Il y a des dysfonctionnements qui tiennent en partie au structurel, et beaucoup à la culture socio-éducative, au tout-psychosocial. Quand les ados « pètent les plombs », on les envoie systématiquement chez un psy. L'adulte s'interroge sur ce qu'il y a dans la tête du jeune, alors que chez l'adolescent, c'est le corps qui parle. Il est très difficile de faire comprendre aux travailleurs sociaux que les troubles du comportement sont une réponse à un questionnement de l'adolescent vécu dans son corps. Les infirmières scolaires ont des listes impressionnantes de noms d'enfants que les professeurs leur adressent, leur donnant comme consigne de prendre rendez-vous au centre médico-psychologique.

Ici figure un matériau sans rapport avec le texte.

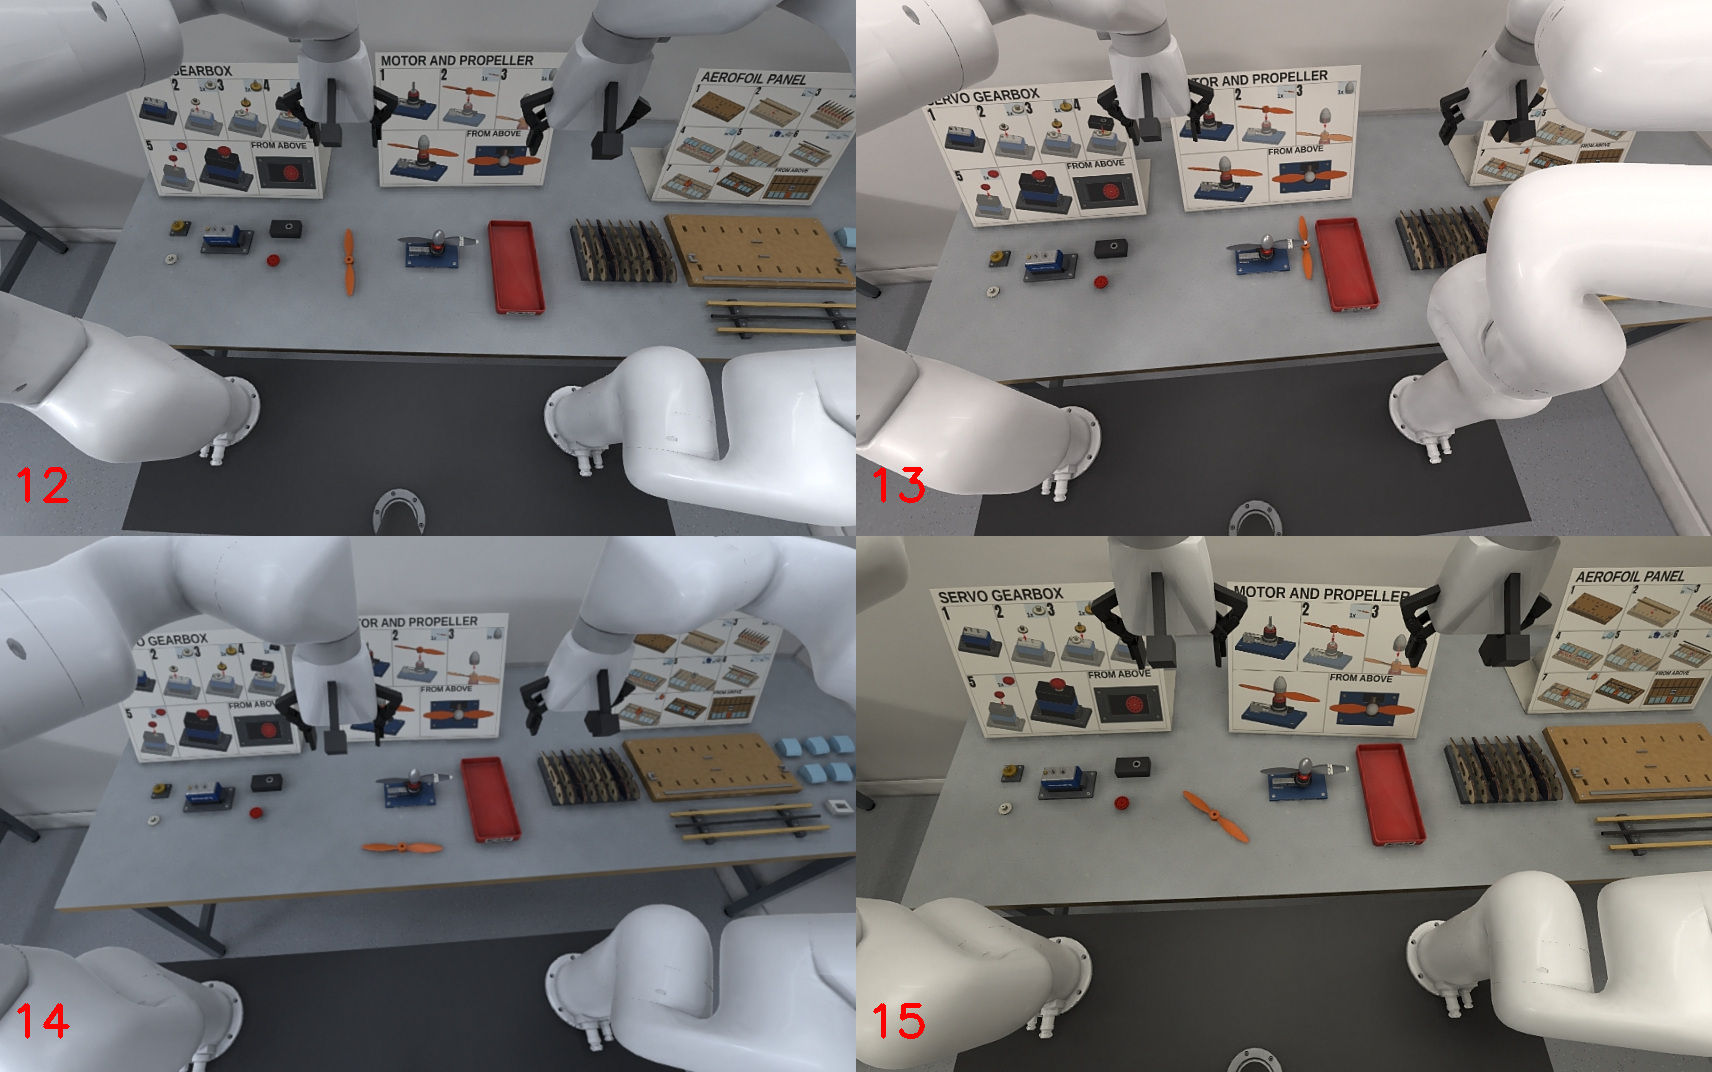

Je tiens à souligner que tous les jeunes qui passent chez nous, même ceux qui ont commis des délits, ont été des victimes au départ. J'ai rencontré récemment un gamin de 17 ans qui vit dans une chambre avec sa soeur et son père séropositif, dont il partage le lit. Le gamin pose des tas de questions. Il a été étiqueté « jeune à troubles du comportement ». On a résolu ses problèmes en le rassurant. Nous travaillons beaucoup avec des juges qui ont compris les enjeux de la santé chez les adolescents et qui nous les envoient pour faire un bilan systématique.

Vous concluez votre livre par dix propositions. Qu'en attendez-vous ?

Je voudrais que l'on comprenne qu'on fait fausse route en matière de santé des adolescents. C'est pour cela qu'il fallait un livre didactique, passant par le grand public, afin que l'expérience de ce service découle sur des propositions qui soient reprises par le gouvernement. Le chantier prioritaire, c'est un bilan de santé individuel à l'entrée du collège avec rappel des vaccins. Des consultations comme la nôtre devraient exister dans chaque grand hôpital, en s'inspirant du fonctionnement des centres de PMI.

1- Dinah Vernant, L'Âge violent : le corps en errance, Seuil, 2007.

Dinah Vernant Médecin praticien de l'AP-HP

De 1986 à 1995, elle a sillonné les terrains de guerre avec Médecins du monde, avant de diriger la division médicale de la cellule d'urgence du Quai d'Orsay auprès de Bernard Kouchner. Depuis 1995, elle a repris ses fonctions de médecin à l'Hôtel-Dieu de Paris, où elle a créé en 2000 un service de consultation pour adolescents en rupture.